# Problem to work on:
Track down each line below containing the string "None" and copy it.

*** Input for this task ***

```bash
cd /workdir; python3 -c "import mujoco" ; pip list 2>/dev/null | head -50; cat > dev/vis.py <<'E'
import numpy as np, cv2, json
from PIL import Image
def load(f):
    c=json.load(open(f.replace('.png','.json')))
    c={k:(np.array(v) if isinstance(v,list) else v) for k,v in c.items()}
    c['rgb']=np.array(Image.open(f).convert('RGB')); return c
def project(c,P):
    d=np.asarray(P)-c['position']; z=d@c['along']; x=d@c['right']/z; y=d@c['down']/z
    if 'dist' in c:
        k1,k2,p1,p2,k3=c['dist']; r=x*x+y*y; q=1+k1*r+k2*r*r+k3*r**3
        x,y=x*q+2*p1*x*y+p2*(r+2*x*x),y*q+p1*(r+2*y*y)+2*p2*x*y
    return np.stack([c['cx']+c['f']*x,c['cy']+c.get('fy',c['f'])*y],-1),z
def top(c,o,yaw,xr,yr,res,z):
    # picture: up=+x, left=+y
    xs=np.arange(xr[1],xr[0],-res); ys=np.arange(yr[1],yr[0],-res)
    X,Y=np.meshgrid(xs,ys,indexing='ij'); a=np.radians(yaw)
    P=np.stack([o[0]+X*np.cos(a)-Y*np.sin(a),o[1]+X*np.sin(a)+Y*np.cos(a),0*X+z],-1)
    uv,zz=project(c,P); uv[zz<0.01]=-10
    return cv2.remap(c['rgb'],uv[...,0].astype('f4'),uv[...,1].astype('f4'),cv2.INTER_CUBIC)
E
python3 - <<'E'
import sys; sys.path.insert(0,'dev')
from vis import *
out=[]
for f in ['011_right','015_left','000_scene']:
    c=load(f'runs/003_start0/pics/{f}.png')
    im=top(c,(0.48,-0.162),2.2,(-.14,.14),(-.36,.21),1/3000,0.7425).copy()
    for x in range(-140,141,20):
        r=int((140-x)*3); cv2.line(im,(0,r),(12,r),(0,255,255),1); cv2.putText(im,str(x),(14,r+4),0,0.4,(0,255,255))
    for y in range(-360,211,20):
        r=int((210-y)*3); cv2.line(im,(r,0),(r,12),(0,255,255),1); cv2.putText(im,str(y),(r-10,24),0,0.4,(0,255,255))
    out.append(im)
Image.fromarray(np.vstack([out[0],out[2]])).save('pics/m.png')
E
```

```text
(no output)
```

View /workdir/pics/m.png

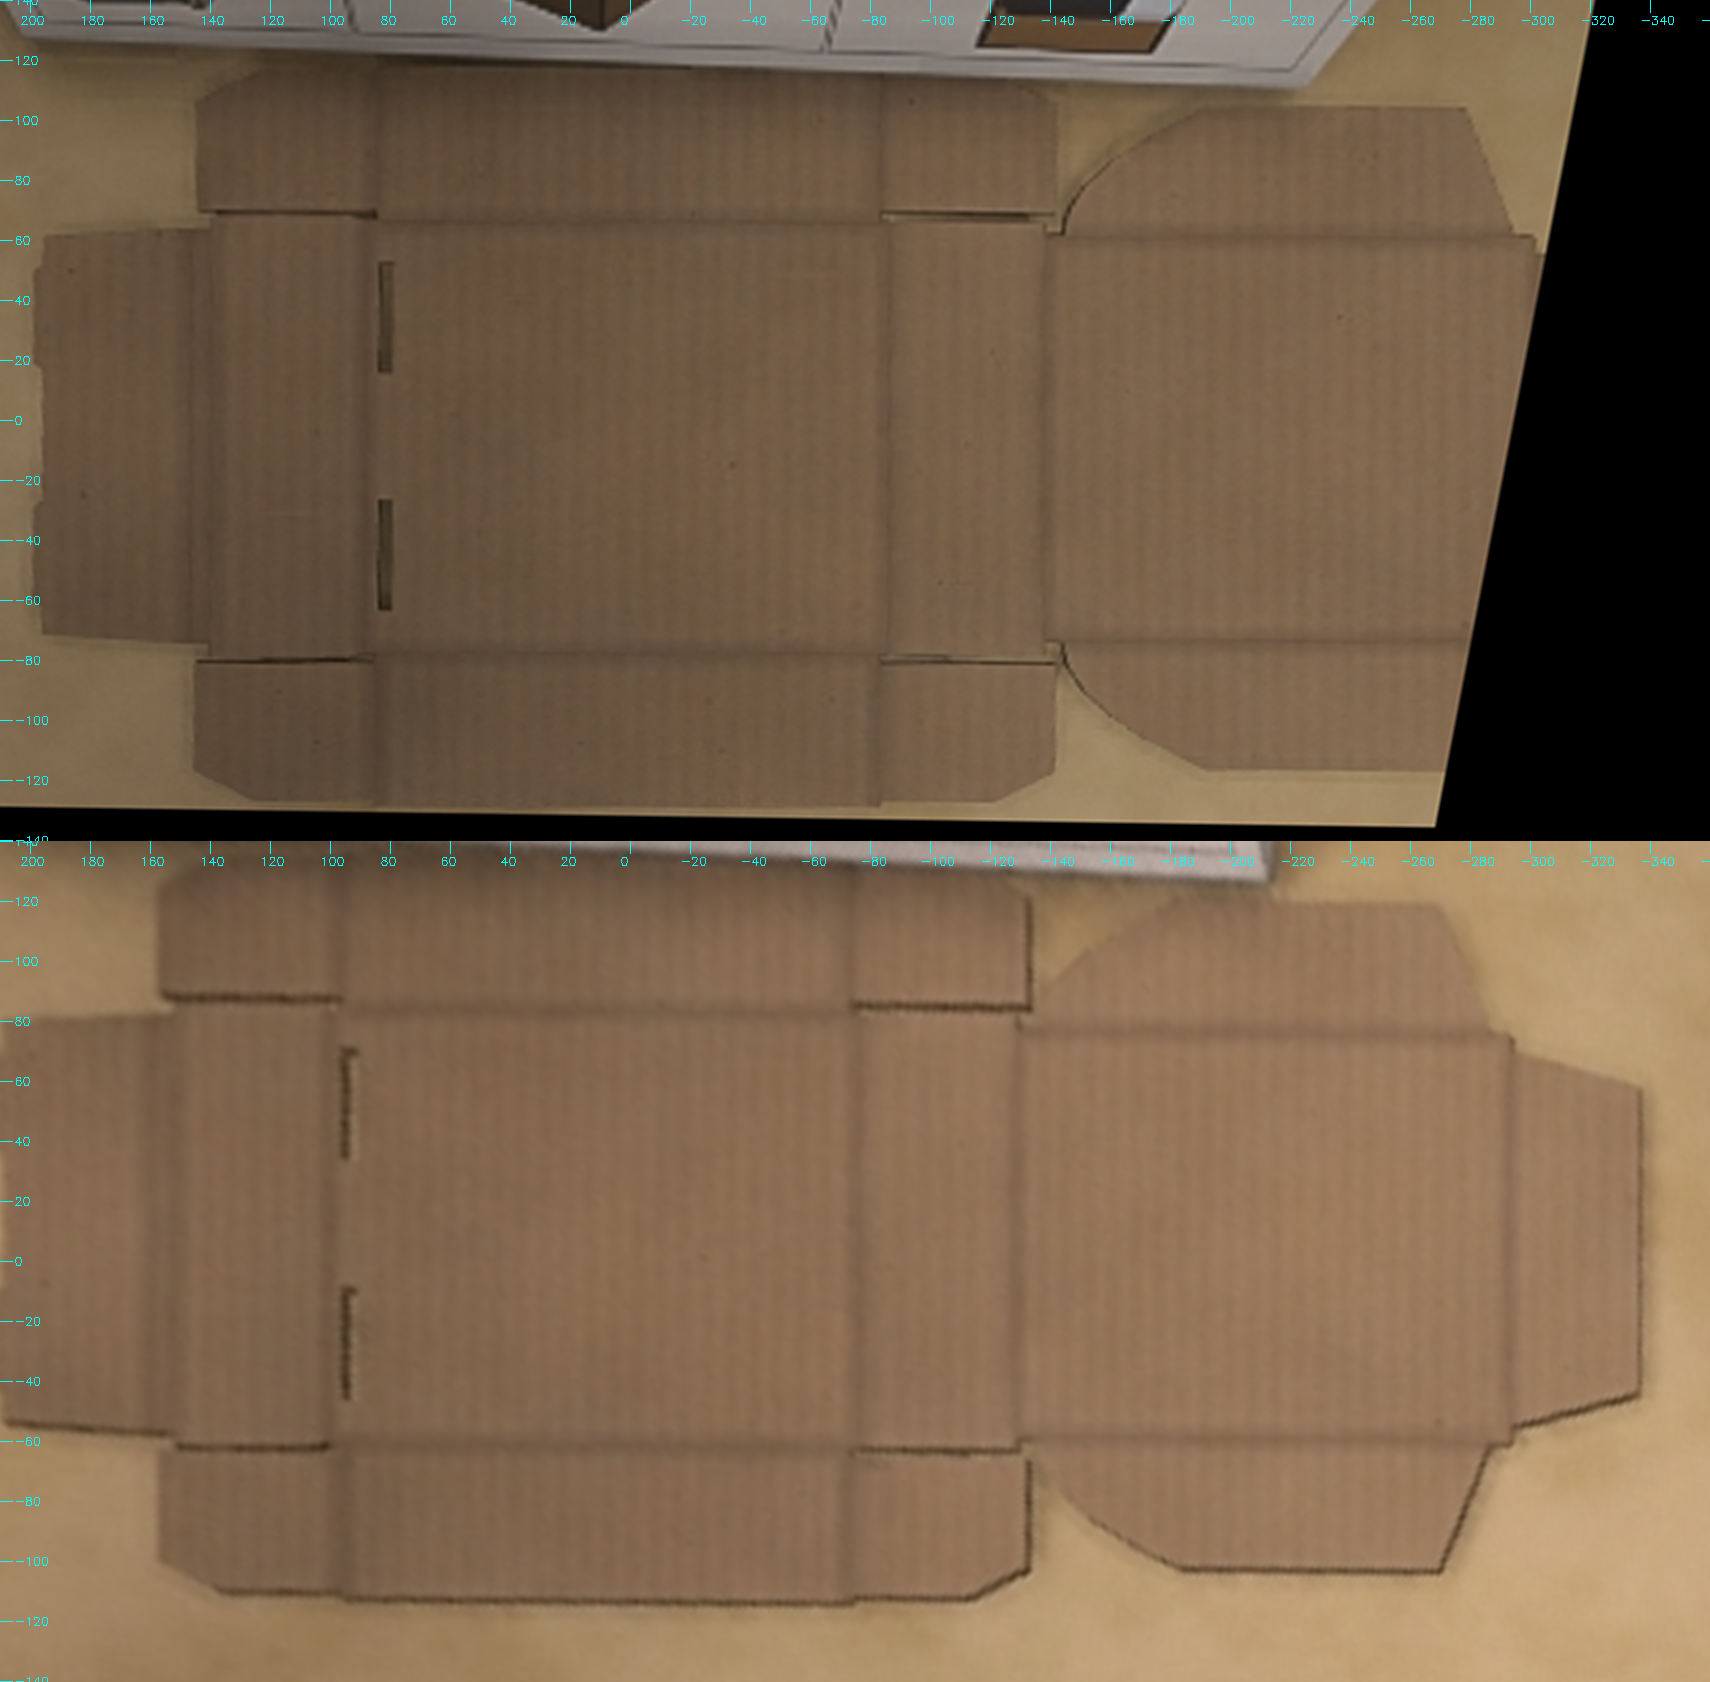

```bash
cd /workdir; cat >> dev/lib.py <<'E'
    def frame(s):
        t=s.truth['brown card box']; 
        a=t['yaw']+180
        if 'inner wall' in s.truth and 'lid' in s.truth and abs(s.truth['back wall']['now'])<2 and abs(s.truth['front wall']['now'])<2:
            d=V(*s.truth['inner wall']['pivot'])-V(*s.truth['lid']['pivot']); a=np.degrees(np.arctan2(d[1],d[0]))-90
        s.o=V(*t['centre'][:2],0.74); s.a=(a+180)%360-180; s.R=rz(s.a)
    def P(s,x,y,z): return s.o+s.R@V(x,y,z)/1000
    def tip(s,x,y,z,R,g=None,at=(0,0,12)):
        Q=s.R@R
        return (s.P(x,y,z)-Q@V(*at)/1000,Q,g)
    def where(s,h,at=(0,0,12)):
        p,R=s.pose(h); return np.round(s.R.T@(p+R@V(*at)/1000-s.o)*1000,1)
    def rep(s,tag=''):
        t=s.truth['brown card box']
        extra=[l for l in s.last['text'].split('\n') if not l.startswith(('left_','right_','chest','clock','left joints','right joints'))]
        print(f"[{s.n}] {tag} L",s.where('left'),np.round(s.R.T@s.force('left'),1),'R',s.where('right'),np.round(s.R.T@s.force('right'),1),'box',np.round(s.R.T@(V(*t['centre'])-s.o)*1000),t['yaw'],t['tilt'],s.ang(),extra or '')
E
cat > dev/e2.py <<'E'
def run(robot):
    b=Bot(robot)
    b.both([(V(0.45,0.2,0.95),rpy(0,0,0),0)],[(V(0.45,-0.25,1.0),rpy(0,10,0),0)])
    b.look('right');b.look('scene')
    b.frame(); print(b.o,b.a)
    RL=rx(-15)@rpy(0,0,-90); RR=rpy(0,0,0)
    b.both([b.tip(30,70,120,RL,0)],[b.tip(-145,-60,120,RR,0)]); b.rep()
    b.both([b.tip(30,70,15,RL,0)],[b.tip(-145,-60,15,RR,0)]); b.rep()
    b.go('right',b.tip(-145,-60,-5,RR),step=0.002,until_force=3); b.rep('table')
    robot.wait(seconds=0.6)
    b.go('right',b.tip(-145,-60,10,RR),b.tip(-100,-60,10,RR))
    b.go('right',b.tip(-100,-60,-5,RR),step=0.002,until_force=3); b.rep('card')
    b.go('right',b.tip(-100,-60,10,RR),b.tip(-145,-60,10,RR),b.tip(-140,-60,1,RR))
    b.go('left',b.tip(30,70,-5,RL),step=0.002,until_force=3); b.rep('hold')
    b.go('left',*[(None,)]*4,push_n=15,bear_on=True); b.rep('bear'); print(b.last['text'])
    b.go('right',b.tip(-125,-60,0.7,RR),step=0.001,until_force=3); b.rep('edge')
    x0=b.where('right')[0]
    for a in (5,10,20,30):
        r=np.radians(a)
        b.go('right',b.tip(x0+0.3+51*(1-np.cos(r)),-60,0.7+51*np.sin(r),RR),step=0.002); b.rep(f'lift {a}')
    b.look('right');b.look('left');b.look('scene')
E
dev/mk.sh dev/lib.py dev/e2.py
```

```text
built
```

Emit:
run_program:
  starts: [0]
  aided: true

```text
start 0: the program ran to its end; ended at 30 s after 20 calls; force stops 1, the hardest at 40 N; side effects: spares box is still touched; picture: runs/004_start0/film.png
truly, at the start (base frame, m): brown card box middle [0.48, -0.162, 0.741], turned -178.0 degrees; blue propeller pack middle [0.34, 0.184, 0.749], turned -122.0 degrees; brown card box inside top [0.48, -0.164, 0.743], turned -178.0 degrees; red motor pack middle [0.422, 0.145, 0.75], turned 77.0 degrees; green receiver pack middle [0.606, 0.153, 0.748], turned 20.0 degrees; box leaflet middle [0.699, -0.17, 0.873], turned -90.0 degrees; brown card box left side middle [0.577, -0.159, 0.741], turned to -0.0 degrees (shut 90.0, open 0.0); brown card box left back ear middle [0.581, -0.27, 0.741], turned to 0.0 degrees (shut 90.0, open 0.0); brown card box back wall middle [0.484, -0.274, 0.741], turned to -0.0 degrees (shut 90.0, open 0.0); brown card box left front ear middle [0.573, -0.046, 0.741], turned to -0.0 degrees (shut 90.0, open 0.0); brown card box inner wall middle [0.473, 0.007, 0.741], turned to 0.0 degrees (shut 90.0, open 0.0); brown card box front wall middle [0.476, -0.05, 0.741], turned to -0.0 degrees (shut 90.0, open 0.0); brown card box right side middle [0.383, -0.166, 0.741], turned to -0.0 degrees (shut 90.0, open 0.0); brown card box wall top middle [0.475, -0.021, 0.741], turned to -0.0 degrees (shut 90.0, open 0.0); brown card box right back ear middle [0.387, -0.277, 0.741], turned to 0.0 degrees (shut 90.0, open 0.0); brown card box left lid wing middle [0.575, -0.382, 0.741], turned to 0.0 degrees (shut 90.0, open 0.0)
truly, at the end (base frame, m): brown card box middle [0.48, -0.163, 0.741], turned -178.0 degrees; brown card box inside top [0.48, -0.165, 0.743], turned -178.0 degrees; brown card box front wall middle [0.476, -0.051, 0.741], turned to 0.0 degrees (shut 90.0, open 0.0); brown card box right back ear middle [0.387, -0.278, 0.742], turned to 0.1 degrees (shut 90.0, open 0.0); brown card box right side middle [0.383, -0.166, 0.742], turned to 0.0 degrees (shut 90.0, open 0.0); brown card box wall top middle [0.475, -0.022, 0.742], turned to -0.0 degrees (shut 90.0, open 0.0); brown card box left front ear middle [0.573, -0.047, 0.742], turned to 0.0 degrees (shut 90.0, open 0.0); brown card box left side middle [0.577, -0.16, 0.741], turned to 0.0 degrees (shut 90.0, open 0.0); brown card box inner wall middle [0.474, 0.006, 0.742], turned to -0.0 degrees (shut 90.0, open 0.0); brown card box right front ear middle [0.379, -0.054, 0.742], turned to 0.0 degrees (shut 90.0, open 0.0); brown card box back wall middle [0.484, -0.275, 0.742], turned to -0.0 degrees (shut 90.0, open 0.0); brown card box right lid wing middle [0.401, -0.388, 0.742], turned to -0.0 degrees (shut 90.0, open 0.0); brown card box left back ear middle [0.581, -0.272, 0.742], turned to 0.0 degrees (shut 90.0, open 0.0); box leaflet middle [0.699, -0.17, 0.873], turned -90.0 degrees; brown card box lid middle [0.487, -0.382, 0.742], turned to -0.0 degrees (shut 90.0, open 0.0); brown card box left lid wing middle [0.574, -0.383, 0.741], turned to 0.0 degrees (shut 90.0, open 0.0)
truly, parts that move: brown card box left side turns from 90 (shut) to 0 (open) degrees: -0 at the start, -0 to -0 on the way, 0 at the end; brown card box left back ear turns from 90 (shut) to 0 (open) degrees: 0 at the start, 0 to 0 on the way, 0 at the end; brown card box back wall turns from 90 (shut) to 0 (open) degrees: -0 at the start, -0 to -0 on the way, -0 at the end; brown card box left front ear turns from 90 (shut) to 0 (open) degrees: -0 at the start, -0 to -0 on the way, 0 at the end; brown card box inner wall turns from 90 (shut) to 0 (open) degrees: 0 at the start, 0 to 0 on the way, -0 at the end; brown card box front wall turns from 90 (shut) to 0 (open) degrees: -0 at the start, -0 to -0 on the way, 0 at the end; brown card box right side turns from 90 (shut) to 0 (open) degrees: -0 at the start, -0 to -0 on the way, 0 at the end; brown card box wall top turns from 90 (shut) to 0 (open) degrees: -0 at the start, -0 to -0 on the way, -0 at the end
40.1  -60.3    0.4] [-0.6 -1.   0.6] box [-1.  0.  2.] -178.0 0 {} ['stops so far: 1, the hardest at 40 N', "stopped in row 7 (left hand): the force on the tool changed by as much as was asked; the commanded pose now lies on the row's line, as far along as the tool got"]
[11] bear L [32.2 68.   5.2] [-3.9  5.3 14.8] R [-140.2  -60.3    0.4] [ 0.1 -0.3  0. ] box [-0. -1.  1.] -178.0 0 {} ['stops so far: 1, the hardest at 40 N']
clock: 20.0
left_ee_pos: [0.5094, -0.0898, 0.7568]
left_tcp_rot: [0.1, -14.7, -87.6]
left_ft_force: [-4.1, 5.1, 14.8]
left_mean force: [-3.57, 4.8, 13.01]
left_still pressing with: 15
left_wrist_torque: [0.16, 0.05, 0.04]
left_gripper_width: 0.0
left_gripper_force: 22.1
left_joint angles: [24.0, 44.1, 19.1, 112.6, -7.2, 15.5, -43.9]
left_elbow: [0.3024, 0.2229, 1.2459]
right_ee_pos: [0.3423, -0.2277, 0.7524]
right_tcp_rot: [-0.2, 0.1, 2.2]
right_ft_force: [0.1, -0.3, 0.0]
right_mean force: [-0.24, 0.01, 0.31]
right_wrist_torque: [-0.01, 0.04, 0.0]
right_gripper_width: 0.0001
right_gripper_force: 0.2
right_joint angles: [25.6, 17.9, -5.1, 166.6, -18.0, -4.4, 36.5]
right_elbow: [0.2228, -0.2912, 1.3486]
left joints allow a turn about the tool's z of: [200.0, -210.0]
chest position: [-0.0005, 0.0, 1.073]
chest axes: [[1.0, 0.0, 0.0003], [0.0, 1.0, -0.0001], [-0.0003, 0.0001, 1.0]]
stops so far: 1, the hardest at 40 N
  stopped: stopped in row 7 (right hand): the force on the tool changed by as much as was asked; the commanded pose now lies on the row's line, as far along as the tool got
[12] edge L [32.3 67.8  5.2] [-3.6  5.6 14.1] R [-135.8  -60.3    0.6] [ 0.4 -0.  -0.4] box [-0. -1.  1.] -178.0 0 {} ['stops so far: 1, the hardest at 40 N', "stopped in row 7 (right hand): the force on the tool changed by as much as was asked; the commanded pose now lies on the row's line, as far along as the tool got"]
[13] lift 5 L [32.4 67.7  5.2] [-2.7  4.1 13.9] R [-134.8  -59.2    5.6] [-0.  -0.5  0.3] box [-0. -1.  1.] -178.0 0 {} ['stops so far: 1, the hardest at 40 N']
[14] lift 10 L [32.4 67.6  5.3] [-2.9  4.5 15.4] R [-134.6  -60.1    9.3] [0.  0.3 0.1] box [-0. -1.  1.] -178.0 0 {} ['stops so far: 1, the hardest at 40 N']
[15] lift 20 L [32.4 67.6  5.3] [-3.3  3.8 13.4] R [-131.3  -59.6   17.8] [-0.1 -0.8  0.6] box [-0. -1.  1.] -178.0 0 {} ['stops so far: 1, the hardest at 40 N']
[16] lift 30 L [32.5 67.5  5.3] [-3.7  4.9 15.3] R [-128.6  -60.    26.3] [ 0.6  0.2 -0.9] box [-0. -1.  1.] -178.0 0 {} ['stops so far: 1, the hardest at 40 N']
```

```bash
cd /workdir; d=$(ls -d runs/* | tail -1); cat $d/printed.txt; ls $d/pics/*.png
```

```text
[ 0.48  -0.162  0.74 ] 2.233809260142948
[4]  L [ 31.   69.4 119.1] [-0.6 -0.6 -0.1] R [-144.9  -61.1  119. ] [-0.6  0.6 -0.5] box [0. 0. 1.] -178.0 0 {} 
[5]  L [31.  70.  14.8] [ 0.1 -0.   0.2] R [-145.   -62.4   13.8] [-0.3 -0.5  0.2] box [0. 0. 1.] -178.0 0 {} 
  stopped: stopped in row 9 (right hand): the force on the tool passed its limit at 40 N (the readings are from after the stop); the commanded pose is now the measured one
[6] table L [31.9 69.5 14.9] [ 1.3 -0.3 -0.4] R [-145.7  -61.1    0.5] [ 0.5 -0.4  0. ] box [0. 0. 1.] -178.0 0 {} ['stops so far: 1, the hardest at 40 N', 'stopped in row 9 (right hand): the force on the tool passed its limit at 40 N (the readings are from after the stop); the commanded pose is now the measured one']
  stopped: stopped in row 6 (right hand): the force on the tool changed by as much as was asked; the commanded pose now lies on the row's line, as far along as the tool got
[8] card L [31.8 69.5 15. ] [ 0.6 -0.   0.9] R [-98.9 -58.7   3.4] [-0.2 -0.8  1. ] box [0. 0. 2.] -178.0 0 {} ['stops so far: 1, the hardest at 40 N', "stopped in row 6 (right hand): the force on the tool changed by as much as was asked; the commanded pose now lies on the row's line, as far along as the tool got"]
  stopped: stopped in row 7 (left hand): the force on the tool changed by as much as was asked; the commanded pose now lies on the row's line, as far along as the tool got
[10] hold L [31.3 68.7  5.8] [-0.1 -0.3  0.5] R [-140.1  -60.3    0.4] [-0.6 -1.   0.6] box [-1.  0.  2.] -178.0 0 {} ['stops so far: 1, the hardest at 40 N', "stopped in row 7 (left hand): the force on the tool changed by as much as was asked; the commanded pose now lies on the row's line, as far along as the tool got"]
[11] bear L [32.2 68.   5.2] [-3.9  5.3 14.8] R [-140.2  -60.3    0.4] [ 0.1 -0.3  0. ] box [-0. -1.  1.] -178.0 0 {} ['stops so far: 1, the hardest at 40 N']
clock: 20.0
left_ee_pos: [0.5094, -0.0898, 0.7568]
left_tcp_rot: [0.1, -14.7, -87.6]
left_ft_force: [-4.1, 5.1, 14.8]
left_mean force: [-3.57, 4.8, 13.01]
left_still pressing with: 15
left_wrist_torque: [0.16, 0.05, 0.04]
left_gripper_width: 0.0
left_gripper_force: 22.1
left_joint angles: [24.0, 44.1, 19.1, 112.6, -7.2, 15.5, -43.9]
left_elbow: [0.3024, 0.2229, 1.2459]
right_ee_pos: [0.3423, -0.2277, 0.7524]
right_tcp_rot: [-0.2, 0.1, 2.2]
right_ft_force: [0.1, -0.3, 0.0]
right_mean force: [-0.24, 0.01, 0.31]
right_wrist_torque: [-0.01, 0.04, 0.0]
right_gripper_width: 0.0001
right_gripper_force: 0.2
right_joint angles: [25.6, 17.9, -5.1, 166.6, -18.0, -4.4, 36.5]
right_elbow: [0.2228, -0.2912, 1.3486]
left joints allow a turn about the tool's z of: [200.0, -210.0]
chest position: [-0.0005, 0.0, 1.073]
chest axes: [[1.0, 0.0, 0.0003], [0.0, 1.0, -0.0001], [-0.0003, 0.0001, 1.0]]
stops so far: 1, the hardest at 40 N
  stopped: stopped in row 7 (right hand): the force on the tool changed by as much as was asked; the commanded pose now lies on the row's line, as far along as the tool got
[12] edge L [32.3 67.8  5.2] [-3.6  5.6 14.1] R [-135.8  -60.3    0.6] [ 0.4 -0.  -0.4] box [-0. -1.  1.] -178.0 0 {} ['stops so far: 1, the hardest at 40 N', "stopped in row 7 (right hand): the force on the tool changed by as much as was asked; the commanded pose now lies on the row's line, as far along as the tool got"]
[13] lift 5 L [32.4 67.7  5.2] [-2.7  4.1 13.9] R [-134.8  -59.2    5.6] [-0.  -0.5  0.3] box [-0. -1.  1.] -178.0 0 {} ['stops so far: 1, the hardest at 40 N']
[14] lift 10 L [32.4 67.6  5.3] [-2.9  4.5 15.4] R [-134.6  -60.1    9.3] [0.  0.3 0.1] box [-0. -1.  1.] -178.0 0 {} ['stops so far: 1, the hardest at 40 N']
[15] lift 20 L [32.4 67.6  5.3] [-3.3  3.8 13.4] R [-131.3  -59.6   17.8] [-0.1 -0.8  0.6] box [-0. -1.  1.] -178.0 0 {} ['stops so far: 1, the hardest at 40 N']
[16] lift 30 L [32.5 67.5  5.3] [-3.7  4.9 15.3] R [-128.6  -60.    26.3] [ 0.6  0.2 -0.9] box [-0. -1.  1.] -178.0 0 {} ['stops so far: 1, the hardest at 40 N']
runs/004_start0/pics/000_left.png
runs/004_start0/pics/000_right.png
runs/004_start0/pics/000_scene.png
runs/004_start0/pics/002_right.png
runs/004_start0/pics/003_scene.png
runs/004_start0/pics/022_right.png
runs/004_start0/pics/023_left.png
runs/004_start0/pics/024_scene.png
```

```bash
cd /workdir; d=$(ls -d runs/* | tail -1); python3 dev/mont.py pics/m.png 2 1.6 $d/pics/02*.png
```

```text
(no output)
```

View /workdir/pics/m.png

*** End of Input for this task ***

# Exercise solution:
    def tip(s,x,y,z,R,g=None,at=(0,0,12)):
    b.go('left',*[(None,)]*4,push_n=15,bear_on=True); b.rep('bear'); print(b.last['text'])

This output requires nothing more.